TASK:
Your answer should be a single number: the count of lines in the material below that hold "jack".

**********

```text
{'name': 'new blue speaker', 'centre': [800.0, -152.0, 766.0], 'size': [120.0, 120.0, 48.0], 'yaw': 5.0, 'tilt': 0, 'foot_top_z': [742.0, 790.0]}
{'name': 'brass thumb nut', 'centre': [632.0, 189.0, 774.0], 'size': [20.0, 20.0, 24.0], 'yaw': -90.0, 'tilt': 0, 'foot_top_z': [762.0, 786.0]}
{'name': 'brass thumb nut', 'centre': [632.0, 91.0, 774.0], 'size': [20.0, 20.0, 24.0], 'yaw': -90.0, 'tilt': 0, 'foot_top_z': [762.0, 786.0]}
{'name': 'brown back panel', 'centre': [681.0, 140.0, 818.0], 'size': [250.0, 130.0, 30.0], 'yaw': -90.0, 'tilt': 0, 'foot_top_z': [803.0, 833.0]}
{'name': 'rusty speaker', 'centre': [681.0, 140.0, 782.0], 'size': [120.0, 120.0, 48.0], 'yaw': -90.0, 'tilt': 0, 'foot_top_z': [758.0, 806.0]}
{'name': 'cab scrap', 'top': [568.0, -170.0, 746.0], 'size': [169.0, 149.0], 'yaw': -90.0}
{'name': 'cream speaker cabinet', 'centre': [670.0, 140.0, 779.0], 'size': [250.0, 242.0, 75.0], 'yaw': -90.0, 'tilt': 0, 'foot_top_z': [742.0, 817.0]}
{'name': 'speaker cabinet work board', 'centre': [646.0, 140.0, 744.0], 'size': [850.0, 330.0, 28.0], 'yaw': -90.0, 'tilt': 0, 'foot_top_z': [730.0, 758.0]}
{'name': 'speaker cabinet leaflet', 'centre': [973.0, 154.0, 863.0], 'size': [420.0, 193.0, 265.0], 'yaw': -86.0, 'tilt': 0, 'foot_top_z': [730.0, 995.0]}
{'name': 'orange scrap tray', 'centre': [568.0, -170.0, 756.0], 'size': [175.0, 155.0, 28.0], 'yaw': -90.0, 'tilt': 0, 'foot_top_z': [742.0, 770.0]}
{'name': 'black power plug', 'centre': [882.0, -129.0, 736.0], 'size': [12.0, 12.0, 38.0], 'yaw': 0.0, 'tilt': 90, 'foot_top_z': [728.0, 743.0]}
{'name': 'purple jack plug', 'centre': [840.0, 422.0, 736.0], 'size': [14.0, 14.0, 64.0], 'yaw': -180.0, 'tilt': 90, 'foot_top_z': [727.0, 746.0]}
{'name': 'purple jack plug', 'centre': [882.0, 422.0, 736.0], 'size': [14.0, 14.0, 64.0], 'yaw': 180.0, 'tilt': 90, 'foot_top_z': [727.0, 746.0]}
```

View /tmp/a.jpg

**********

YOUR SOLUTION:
2